As at April 30, 2021, the Company had 70,847,500 share purchase warrants outstanding.
| Number of | Exercise | |
|---|---|---|
| warrants | price | |
| outstanding | $ | Expiry date |
| 6,000,000 | 0.40 | May 5, 2021 |
| 64,847,500 | 0.075 | April 22, 2022 |
| 70,847,500 |
As at April 30, 2021, the Company had no stock options outstanding.
Coronavirus Pandemic
The current outbreak of COVID-19 and any future emergence and spread of similar pathogens could have an adverse impact on global economic conditions, which may adversely impact the Company’s operations, and the operations of its suppliers, contractors and service providers, the ability to obtain financing and maintain necessary liquidity. The outbreak of COVID-19 and political upheavals in various countries have caused significant volatility in commodity prices. While these effects are expected to be temporary, the duration of the business disruptions internationally and related financial impact cannot be reasonably estimated at this time.
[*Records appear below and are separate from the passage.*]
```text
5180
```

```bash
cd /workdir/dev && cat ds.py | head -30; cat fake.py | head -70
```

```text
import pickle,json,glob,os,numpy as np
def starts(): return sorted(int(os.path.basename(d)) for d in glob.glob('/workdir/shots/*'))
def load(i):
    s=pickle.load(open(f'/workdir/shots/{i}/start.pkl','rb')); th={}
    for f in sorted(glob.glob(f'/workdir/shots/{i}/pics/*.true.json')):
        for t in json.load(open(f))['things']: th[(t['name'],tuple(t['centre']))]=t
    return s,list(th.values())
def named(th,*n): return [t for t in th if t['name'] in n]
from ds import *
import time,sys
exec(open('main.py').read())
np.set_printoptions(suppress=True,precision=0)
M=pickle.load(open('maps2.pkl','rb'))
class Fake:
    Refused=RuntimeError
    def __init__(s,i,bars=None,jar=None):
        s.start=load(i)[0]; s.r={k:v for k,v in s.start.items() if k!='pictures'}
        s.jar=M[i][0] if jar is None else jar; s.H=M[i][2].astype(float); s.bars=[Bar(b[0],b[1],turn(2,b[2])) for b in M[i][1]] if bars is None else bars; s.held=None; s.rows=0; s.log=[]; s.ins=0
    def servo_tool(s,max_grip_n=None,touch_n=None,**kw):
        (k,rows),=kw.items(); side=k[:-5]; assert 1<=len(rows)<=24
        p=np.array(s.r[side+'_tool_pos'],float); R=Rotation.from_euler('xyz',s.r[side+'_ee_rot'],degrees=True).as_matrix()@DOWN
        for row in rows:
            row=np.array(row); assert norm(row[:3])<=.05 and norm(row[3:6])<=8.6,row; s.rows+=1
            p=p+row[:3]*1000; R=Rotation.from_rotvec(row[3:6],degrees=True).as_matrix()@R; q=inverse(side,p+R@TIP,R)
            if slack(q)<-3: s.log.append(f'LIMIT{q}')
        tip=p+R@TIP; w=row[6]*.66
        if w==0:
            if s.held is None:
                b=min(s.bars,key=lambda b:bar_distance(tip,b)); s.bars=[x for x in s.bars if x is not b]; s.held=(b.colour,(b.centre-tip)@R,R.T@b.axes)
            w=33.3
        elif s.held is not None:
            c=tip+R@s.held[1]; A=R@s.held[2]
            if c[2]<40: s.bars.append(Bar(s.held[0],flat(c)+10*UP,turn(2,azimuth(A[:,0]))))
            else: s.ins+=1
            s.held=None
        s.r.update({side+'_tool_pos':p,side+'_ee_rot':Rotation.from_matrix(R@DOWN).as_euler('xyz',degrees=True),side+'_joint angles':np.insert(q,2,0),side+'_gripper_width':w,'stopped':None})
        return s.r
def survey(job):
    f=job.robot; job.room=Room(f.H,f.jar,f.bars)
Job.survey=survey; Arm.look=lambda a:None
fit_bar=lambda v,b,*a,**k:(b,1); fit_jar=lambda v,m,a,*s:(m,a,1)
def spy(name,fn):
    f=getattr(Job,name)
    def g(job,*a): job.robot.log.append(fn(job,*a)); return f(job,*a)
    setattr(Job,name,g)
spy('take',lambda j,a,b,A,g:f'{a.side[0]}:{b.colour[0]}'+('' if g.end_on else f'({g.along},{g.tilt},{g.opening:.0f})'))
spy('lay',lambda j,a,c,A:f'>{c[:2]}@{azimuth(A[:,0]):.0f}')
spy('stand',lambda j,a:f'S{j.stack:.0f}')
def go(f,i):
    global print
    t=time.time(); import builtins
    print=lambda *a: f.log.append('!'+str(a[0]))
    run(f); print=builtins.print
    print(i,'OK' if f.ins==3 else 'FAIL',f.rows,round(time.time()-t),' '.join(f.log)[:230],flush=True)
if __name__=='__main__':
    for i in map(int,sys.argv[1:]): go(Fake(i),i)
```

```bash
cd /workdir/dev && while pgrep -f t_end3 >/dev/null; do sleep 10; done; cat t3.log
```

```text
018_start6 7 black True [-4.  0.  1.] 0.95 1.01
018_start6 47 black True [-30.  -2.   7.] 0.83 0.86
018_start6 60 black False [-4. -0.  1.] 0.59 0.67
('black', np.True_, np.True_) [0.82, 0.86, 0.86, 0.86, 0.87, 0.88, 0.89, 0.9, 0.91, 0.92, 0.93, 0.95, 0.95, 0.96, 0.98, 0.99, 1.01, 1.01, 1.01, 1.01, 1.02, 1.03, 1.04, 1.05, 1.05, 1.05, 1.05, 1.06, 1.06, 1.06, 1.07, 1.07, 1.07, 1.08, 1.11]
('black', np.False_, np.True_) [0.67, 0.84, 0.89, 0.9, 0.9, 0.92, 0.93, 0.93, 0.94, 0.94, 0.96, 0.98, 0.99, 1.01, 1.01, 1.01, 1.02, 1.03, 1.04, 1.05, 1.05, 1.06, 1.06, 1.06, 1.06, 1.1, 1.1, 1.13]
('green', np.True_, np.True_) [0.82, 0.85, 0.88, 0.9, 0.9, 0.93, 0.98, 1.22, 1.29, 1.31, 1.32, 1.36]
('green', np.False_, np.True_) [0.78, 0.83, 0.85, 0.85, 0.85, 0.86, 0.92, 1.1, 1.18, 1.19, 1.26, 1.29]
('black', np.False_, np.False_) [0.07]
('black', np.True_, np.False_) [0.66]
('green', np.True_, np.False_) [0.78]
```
Similarly, the Company cannot estimate whether or to what extent this outbreak and the potential financial impact may extend to countries outside of those currently impacted. Travel bans and other government restrictions may also adversely impact the Company’s operations.
Other Requirements
Additional disclosure of the Company’s technical reports, material change reports, news release and other information can be obtained on SEDAR at www.sedar.com.